This article is part of the Christ in All of Scripture series.
Restoration after Exile
The message of the prophets is based squarely on earlier Scripture, and particularly significant are passages such as Leviticus 26, Deuteronomy 4:25–31, and Deuteronomy 28–32. In those passages Moses prophesied that Israel would enter the Promised Land, break the covenant, and be driven into exile under the curse of the covenant. From exile, however, they would seek the Lord, finding him faithful to his covenant when they sought him once more with all their hearts (cf. Deut. 5:29). The basic message of the prophets is that what Moses prophesied will indeed come to pass. As they point forward to the restoration after exile, they compare God’s future deliverance of his people to the exodus from Egypt. This new exodus from exile will be followed by a return to the Promised Land, a new conquest of the land, and a new covenant between God and his people, who are themselves a new Adam, figuratively speaking, in a new Eden with a new David as their king.
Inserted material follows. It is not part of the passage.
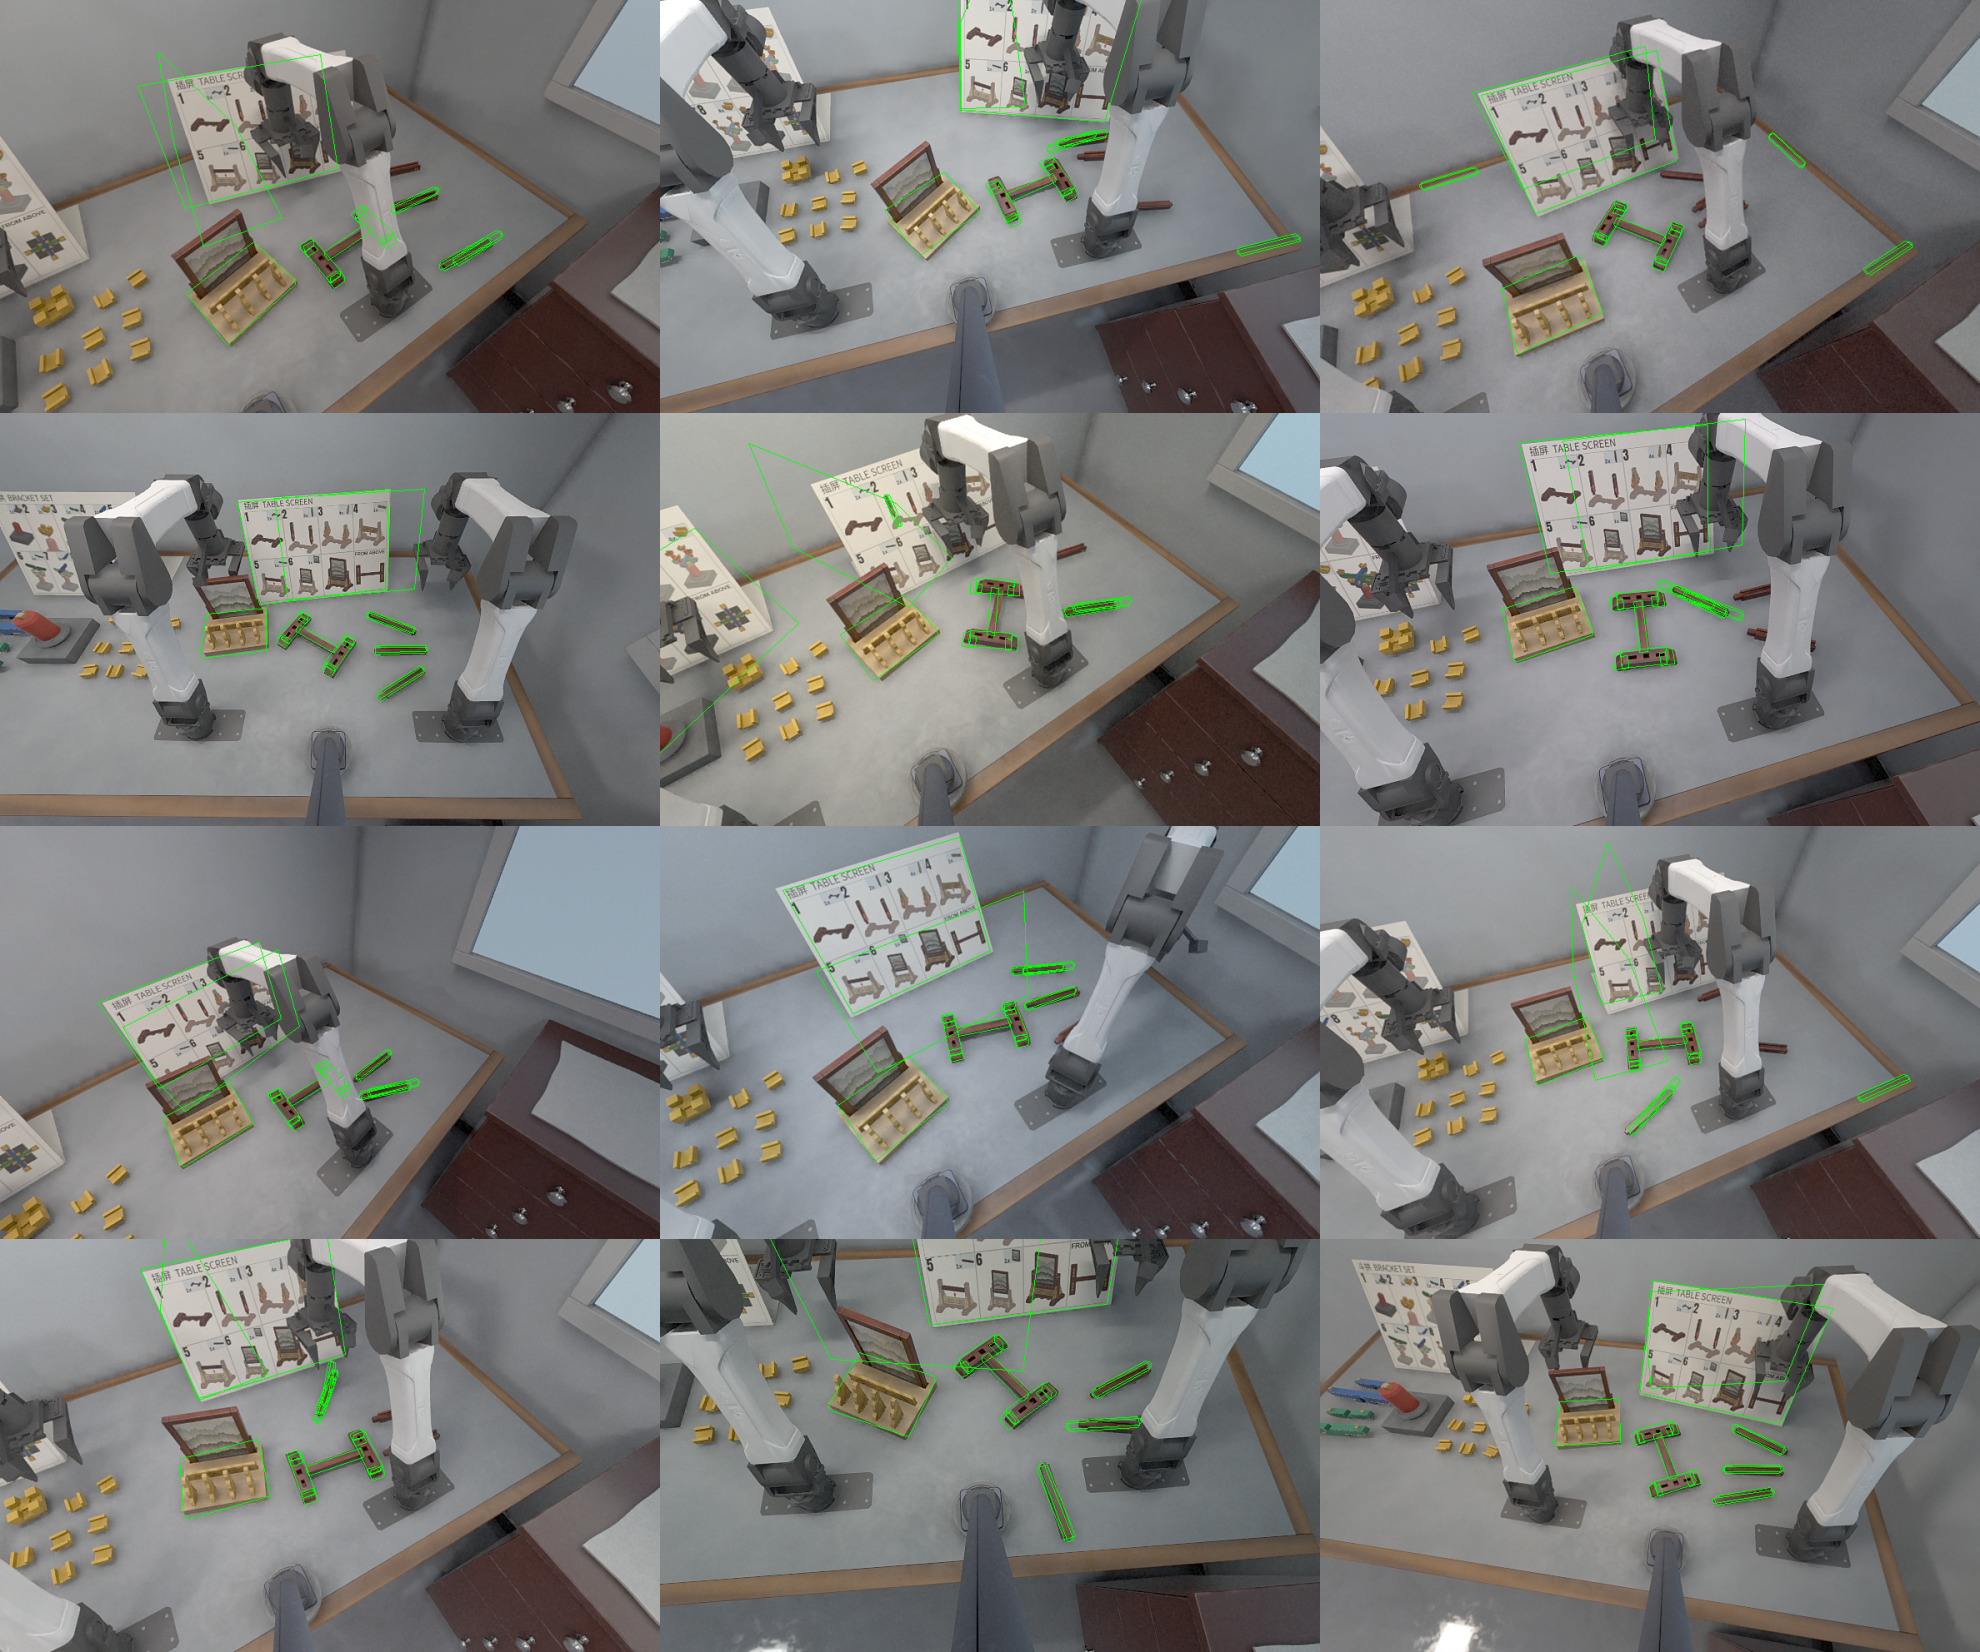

As ugly as Israel’s adulterous faithlessness has been, it cannot extinguish God’s resilient, redemptive love.
This is the basic fund of Old Testament theology and imagery from which the authors of the New Testament draw to explain how the salvation God has accomplished in Messiah Jesus is the fulfillment of all that was prophesied in the Old Testament (see note on Hos. 12:1–14).
Marriage of the Lamb
One particularly poignant way in which these salvation themes are seen in Hosea involves the covenant between God and Israel initiated at Sinai being treated as a marriage. This analogy sees all the indictments of Israel’s idolatry as spiritual adultery. In addition, when God promises to save his people after he judges them (Hos. 2), he depicts their future salvation as a new marriage ceremony at a new Sinai (cf. esp. Hos. 2:14–23). Jesus later came calling himself the bridegroom of God’s people (e.g., Matt. 9:15), and Paul strikingly states that the great mystery of marriage “refers to Christ and the church” (Eph. 5:32). Jesus comes to initiate the new covenant, which is like the new betrothal prophesied in Hosea 2:14–23 (cf. 2 Cor. 11:2), and it will culminate in “the marriage of the Lamb” (Rev. 19:7), when “the Bride, the wife of the Lamb,” comes “down out of heaven from God, having the glory of God” (Rev. 21:9–11).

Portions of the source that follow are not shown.